Perhaps it was from the few years she spent by her loving aunt’s side learning how to bake and cook, those domestic skills her mother had not instilled before her passing.

Shaking off the mounting melancholy, she shifted her thoughts back to Mr. Davis’s care.
 
Following the meal, she would send Drew upstairs to their bedroom to get some rest.
 
She would take the first shift watching Mr. Davis and then, sometime in the middle of the night she would wake Drew to take over.

At times like these, she wished Drew would hire a nurse.
 
Hannah barely kept up with the laundry, cleaning, and meal preparations without overnight patients.
 
Whenever a patient required round the clock care, she fell woefully behind in other chores.
 
What would she do when she had children to care for?

 

“Barnes,” Drew greeted, with some hesitation, as one of the city’s policemen entered the clinic alone.
 
Being one of two doctors in town, Drew often patched up robbers or drunken brawlers before Barnes hauled them off to jail.
 
Occasionally he even visited the jail when Barnes deemed it too dangerous to bring the criminal to the clinic.

“What brings you here?” Drew asked, still unable to shake his concern that Barnes accompanied no one.

Barnes, his voice low and serious, asked, “May I have a word with you and Mrs. Anderson?”

Drew showed him to his office where their conversation could remain private.
 
Once the bulky man took a seat, Drew quickly fetched Hannah.
 
The lack of sleep from the night before did not help his increasing nervousness about the policeman’s unusual behavior.

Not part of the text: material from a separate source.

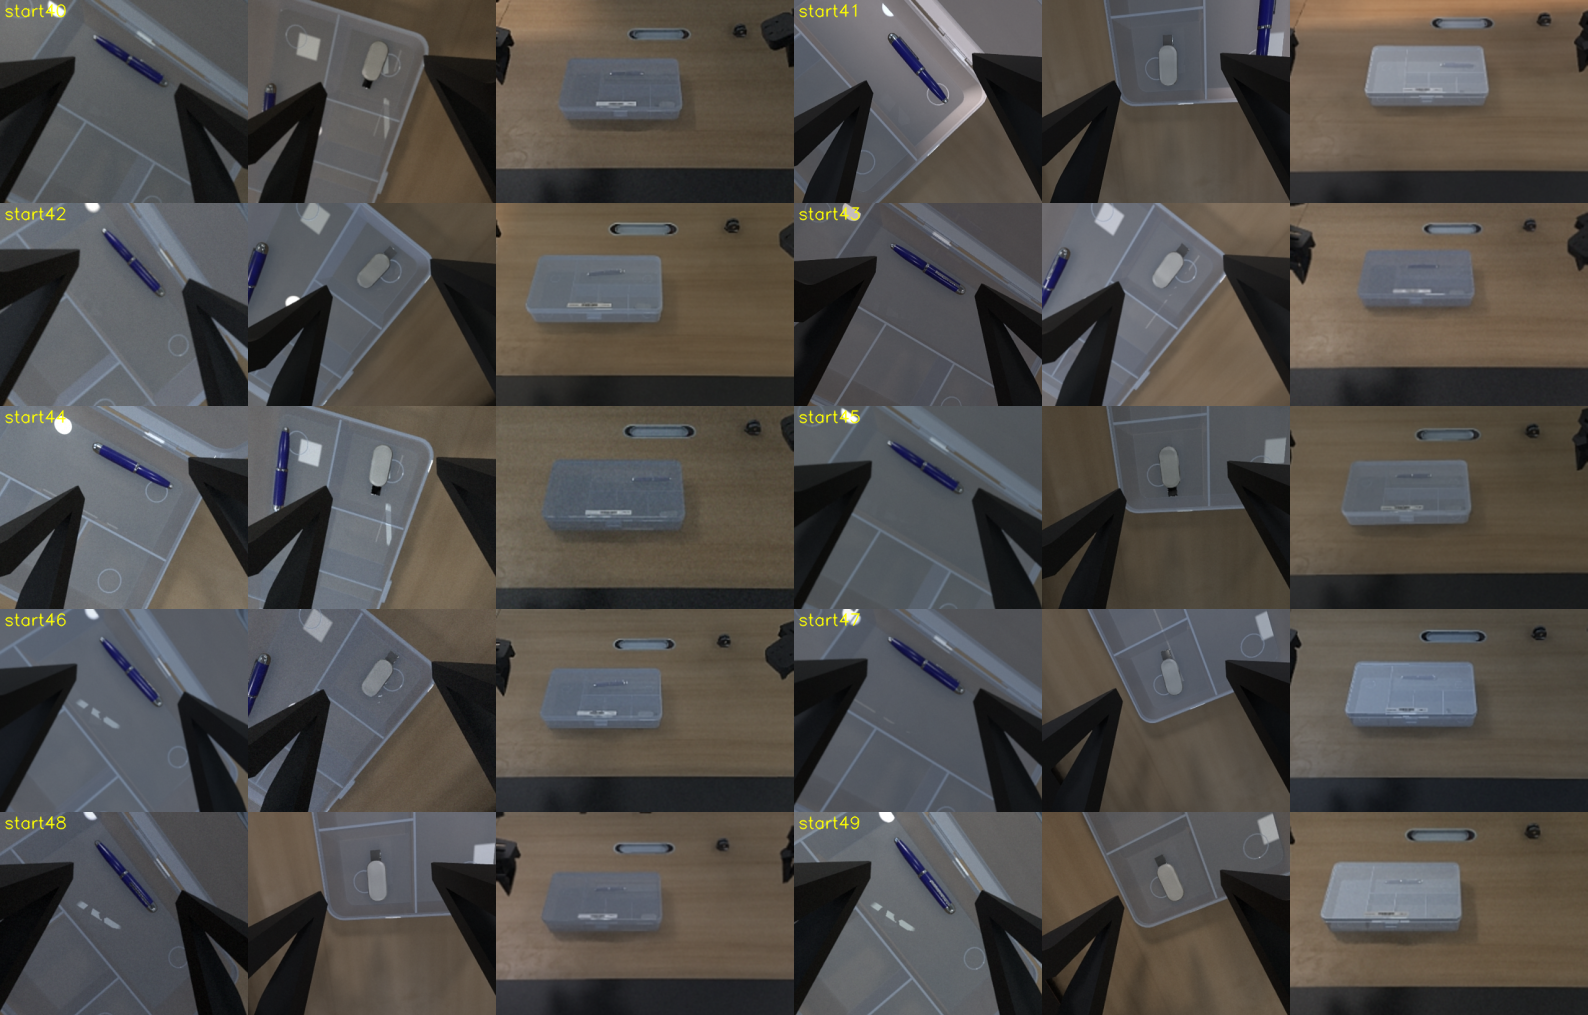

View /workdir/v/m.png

As Hannah took a seat, Barnes started, “We have your brother, Thomas, in custody down at the jailhouse.
 
He was identified as one of the men in yesterday’s failed attempt to rob the bank.”

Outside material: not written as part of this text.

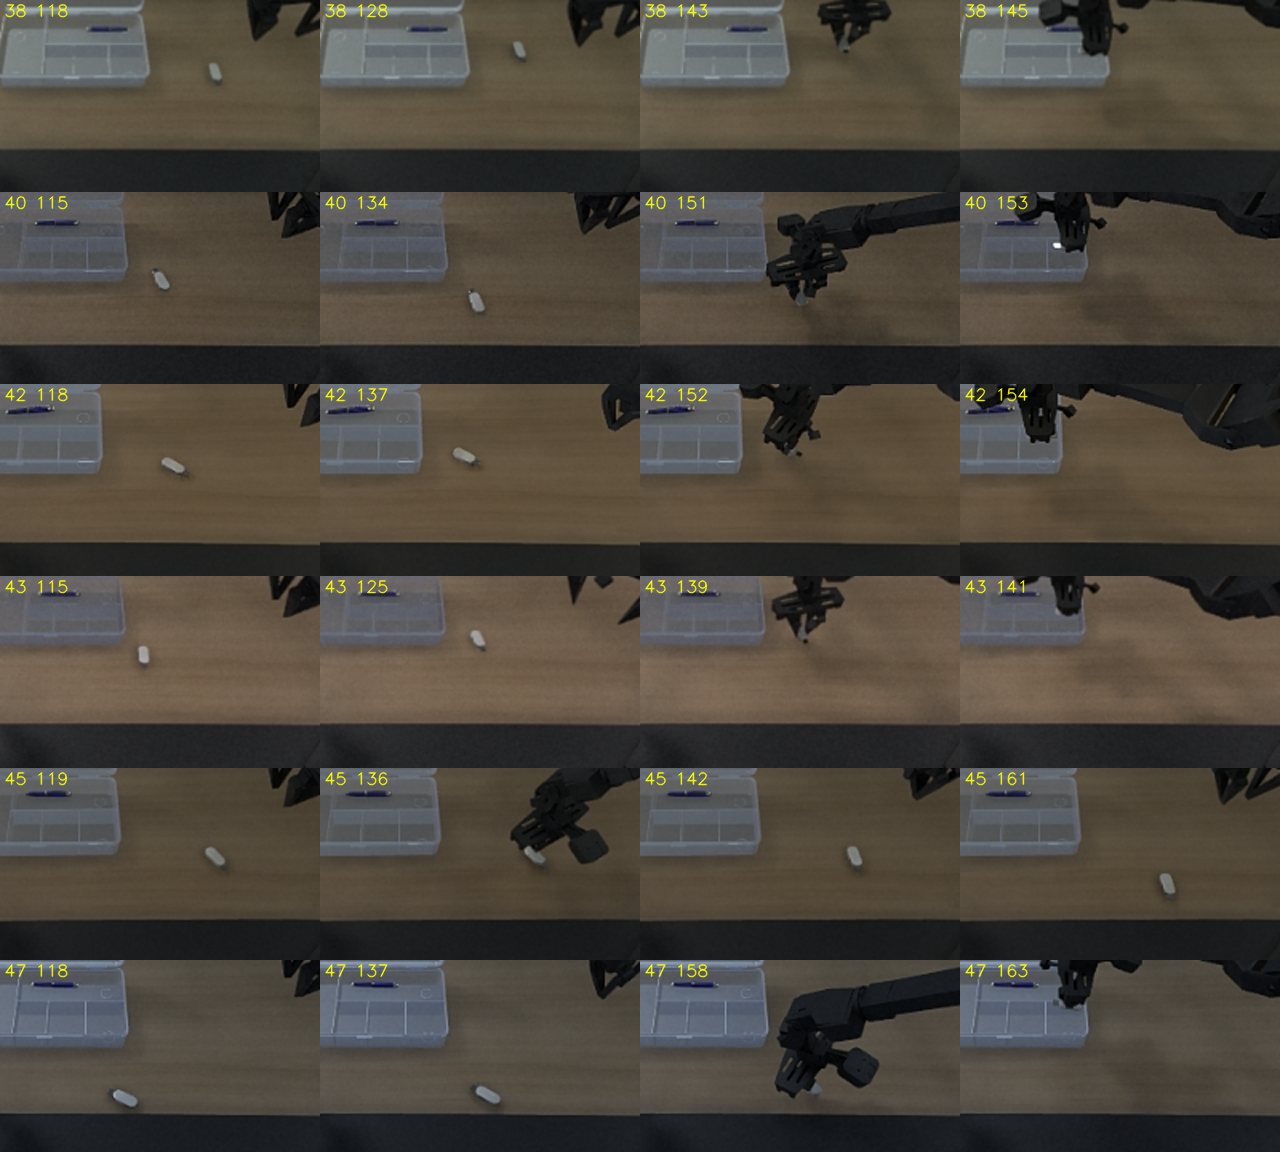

Drew felt his throat constrict and his heart started beating rapidly, distressed over his brother’s increasingly wild behavior.

Sinking into the remaining chair, he asked tensely, “What happened?”

“From what we pieced together,” Barnes’ deep voice added to his air of authority, “it looks like Thomas, along with Sam Rogers and Ed Rogers, stormed the bank yesterday afternoon as one of the patrons was leaving.
 
They pulled their guns on Mr. Davis and forced him to open the safe in the back room.
 
Mr. Davis kept a loaded revolver in the safe, so once he opened it, he turned the gun on Sam and shot him in the foot.
 
Then Ed fired on Mr. Davis.”

Still stunned, Drew merely nodded.
 
He did not want to believe his brother was party to this crazy affair, crossing the line from rebellion to crime.